Got a Georgia mortgage on your mind?
Or a home loan in Arkansas, perhaps?
You wouldn’t be the first.
From 2000-2006, home mortgage seekers flocked to the region as the South added 8.5 million new residents, boosting its total population by 8.5 percent, compared with 2 percent population growth in the Northeast and just 3 percent in the Midwest.
New births and immigration account for some of the recent population boom, but many people have also made the move South for extra space, better weather, cheaper home loans, and new jobs.
The South is a vast and varied region, stretching from the oil reserves of Texas and Florida’s resorts and beaches to the booming business centers of the Carolinas and Virginia.
The region’s housing market differs, too.
Florida mortgage costs are out of control and the state is now struggling after years of unsustainable growth, though it still retains the third-largest market for luxury homes.
One of the primary reasons for this growth is that over the past two decades, the U.S.’s economic centers have shifted away from Midwestern cities like Detroit and Cleveland to cities such as Atlanta, Charlotte and Dallas.

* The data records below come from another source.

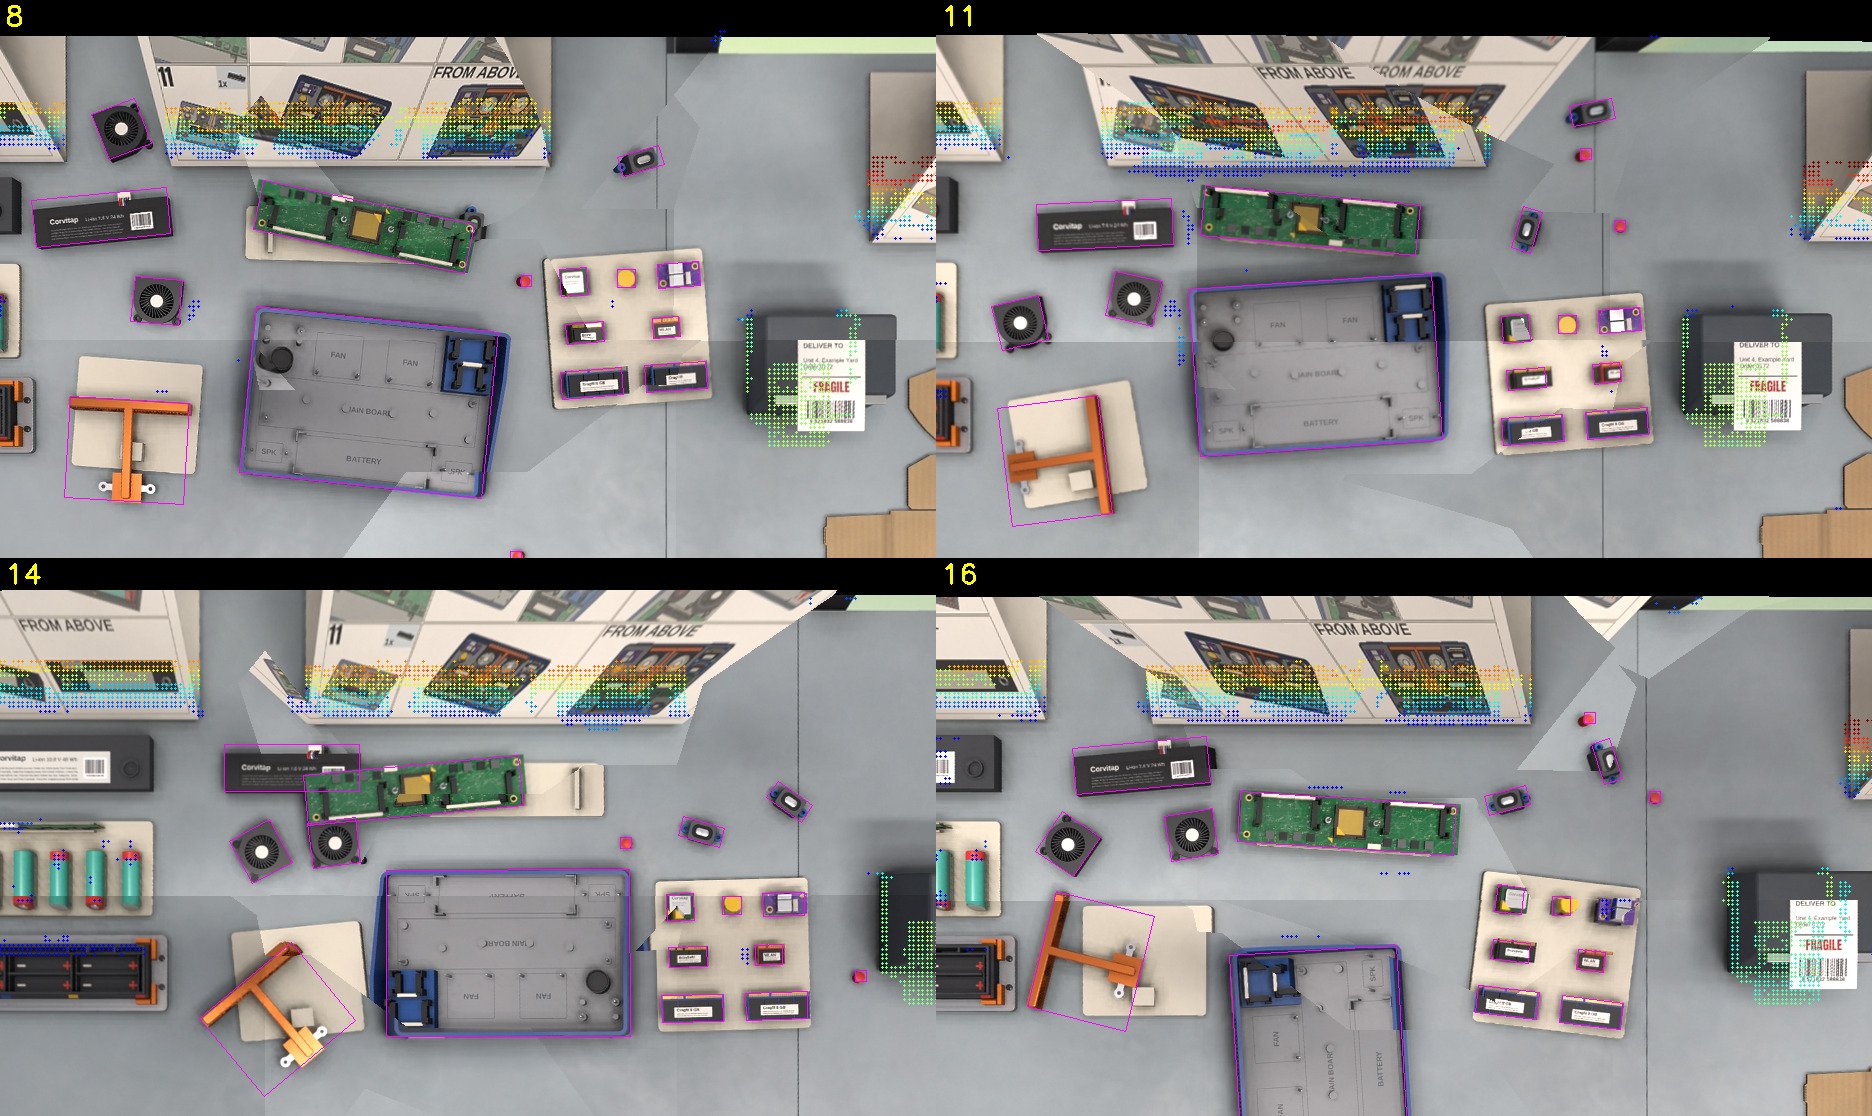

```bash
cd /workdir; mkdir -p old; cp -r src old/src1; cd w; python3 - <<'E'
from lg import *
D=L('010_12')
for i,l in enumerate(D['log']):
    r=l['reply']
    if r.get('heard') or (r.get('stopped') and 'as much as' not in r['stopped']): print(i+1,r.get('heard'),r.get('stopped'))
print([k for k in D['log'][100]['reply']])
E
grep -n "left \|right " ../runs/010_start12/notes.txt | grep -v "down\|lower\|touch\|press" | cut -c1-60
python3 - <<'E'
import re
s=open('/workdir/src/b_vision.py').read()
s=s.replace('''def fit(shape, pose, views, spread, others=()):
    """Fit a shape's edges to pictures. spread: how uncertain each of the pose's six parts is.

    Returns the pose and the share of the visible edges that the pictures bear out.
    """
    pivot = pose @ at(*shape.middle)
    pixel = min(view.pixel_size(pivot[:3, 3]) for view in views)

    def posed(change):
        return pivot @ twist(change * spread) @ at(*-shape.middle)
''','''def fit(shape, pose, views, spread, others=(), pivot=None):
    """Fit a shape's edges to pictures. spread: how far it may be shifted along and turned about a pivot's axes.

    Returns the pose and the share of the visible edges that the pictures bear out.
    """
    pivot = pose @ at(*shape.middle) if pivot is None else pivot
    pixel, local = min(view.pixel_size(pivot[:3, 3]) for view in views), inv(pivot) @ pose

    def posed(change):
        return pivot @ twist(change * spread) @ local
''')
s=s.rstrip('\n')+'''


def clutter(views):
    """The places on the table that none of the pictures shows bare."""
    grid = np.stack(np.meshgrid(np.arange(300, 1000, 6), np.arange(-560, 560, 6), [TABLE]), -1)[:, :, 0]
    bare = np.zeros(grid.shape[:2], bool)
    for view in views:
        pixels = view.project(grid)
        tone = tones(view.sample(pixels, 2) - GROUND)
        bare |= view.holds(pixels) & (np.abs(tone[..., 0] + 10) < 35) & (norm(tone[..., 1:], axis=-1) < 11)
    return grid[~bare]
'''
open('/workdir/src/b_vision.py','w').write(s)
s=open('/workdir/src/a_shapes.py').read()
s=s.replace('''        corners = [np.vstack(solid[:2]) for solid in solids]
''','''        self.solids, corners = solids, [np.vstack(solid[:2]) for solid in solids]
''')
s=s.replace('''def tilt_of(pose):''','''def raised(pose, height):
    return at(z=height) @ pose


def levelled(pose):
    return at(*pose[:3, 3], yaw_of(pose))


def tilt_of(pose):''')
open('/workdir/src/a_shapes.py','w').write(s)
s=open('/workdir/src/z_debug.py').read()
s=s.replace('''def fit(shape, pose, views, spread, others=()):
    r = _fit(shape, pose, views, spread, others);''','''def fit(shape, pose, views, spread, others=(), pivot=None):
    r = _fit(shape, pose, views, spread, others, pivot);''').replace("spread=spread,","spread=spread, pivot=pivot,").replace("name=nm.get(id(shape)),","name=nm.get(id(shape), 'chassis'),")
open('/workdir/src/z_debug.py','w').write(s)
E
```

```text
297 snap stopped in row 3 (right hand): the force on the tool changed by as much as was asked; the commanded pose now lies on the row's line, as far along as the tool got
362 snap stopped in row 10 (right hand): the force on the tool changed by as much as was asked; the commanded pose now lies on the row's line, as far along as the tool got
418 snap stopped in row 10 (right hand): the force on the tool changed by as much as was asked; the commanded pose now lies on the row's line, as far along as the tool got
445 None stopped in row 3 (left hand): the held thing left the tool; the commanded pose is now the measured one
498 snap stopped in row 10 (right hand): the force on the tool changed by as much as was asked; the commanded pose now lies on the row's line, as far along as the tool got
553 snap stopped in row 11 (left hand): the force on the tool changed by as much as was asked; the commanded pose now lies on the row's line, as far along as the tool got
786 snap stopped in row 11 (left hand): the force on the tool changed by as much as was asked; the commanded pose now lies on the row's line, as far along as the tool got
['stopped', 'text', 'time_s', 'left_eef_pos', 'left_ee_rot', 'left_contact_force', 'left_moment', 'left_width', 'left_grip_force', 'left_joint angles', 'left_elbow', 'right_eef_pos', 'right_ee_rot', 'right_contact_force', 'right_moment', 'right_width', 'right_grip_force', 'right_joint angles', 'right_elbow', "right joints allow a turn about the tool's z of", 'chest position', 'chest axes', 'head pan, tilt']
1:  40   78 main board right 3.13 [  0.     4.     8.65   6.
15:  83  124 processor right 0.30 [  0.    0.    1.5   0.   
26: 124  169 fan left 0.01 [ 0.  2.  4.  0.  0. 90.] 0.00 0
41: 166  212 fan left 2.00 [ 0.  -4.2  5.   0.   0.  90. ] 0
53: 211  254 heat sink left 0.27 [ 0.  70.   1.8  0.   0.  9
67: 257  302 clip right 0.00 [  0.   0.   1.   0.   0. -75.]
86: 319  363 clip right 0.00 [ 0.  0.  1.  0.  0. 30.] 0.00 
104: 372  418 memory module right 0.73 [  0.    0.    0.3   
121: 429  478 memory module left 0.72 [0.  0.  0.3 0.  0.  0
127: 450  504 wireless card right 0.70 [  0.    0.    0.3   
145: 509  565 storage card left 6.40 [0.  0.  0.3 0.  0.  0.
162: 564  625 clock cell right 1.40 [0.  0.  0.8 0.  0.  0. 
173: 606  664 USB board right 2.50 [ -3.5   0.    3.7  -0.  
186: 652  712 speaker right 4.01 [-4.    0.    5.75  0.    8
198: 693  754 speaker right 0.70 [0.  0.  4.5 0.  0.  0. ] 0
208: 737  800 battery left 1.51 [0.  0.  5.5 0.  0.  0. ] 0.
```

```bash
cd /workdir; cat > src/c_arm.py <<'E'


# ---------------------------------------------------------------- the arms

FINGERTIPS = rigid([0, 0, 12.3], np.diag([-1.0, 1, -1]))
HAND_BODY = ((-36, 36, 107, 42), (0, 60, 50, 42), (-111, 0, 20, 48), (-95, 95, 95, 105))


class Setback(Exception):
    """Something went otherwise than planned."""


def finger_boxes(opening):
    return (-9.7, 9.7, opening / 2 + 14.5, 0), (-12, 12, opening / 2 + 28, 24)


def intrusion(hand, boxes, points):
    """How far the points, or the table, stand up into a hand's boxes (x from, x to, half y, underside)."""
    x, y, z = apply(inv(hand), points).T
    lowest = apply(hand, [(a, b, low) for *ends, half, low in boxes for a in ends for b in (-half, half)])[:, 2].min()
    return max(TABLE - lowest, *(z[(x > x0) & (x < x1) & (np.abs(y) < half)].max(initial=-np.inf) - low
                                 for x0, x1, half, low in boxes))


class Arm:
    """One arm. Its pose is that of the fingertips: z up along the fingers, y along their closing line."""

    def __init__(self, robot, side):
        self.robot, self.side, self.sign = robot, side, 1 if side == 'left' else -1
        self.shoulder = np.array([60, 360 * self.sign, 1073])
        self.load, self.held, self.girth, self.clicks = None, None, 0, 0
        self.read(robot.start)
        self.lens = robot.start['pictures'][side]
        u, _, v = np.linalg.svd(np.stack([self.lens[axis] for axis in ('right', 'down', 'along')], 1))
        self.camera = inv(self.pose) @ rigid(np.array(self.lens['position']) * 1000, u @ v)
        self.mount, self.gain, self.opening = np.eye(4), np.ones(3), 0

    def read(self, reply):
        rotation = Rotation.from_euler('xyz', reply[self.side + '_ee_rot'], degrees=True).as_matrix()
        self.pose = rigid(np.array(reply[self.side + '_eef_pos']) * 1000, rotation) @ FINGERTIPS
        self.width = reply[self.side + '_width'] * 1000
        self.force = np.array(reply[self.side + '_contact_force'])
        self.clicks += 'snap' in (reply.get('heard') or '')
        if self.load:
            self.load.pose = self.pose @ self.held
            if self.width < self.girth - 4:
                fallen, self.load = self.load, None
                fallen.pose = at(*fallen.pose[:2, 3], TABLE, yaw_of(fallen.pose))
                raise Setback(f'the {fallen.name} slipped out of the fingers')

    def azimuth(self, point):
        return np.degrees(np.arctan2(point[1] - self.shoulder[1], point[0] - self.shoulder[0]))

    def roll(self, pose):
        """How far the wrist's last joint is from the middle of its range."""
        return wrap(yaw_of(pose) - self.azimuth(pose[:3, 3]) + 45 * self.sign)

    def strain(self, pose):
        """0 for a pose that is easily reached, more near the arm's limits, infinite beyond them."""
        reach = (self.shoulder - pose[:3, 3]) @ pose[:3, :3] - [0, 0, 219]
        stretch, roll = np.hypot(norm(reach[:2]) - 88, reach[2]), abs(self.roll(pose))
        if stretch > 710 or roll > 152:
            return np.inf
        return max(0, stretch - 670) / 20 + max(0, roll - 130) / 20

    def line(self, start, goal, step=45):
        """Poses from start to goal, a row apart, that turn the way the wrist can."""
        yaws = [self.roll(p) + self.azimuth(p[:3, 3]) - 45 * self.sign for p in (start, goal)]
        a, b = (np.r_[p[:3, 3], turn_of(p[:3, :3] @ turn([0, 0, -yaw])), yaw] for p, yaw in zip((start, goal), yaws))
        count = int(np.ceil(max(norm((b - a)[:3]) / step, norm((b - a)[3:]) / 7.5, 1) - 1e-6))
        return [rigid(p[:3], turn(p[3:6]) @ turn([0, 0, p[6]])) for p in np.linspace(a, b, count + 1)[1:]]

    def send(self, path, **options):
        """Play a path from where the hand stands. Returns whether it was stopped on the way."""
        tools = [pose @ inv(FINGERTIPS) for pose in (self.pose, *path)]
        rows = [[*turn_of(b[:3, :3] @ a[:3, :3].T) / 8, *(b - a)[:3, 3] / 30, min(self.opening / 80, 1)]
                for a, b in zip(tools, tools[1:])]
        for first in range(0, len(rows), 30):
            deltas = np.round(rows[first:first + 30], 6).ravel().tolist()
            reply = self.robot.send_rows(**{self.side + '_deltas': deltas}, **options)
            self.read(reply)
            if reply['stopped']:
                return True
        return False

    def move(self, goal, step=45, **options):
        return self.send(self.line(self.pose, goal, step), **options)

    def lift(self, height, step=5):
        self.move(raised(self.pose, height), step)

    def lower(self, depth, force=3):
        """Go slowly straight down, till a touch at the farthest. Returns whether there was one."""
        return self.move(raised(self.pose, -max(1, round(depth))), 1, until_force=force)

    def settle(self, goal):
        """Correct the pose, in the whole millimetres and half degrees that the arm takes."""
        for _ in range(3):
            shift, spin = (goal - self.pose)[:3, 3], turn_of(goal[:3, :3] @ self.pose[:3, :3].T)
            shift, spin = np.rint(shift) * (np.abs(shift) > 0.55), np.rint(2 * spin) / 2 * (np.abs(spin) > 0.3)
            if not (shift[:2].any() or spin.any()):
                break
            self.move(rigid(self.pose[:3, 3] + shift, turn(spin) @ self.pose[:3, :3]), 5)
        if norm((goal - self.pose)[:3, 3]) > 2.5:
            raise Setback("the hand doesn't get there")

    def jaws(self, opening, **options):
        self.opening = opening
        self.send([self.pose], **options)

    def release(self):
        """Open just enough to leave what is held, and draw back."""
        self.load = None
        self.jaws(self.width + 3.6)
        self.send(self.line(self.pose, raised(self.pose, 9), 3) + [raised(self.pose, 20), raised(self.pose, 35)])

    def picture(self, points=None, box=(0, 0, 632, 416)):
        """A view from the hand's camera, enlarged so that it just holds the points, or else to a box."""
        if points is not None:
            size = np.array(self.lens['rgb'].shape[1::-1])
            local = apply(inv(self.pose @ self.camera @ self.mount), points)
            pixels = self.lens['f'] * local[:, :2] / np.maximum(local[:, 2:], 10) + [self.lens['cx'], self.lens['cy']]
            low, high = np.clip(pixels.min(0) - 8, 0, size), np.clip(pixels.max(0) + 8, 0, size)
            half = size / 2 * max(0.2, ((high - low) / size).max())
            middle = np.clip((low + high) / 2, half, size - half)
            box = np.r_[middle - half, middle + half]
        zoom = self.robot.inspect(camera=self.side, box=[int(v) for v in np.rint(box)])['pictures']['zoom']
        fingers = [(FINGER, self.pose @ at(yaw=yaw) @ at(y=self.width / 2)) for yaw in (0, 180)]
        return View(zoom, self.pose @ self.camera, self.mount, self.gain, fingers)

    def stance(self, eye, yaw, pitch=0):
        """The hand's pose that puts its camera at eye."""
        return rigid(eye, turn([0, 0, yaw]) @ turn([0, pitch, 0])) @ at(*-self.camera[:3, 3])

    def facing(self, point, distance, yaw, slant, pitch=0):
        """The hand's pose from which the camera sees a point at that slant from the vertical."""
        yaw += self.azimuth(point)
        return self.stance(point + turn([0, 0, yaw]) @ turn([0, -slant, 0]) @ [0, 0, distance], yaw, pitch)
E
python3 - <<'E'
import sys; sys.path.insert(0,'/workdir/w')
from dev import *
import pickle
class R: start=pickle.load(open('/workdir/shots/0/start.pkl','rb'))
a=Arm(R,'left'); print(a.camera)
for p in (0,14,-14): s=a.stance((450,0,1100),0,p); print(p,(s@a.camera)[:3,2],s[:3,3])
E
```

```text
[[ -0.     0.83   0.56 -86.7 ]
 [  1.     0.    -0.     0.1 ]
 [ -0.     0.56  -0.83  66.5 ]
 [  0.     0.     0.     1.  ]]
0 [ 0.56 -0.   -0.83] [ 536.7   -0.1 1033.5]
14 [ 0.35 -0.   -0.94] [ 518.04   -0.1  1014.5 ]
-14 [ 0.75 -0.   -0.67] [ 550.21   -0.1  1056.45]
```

Everywhere, banks, mortgage lenders, automobile plants, and research parks have sprung up here, and as companies relocate to the area, they bring with them young employees.
Florida was always a popular place to retire, and it still is.
Now the Carolinas, with their milder climate and scenic mountains and beaches, have also become hot destinations for retirees.
Locals call them the “half-backers” - Northerners who move to Florida and half the way back again. Another draw for the over-50 crowd? Many of their adult children have already moved to the state for job reasons.
“I talked to some folks today who are moving here because that’s where the grandkids are,” says Mike Jaquish, a Realtor with Keller Williams Realty in Cary, N.C. and a town resident.
And for the average American family? Southern states have more than a few affordable, safe neighborhoods near big cities with good schools and friendly neighbors.
The Best Affordable Suburbs on our list have an average cost-of-living index of 97 [just below the national average of 100], and half of the suburbs have median home prices below $288,100.
In all but two towns, school test scores are above the state averages, and the average violent crime index is just 58 [vs. U.S. average of 100].
In the South’s largest metro area, in the second-biggest state in the U.S., about a 15-minute drive from the Dallas-Fort Worth International Airport, lies the small city of Flower Mound, Tex.
Flower Mound, a cheap Texas mortgage destination, shares a zip code with nearby Lewisville, but the former is the more desirable area to live, according to Dottie Curry, a Realtor with Re/Max in the area.
Lewisville is older and more industrial, while strict commercial zoning laws in Flower Mound keep the community quiet and mostly residential.
“[The citizens of Flower Mound] have been very careful not to let the builders come in and ruin their town,” says Curry.
Many residents of Flower Mound and Lewisville work at the airport, or in nearby downtown Dallas, which is about a 30-minute drive away.
Texas Instruments and ExxonMobil are headquartered here. Others commute to the northern suburb of Plano, the home base of companies such as JC Penney and Countrywide Mortgage.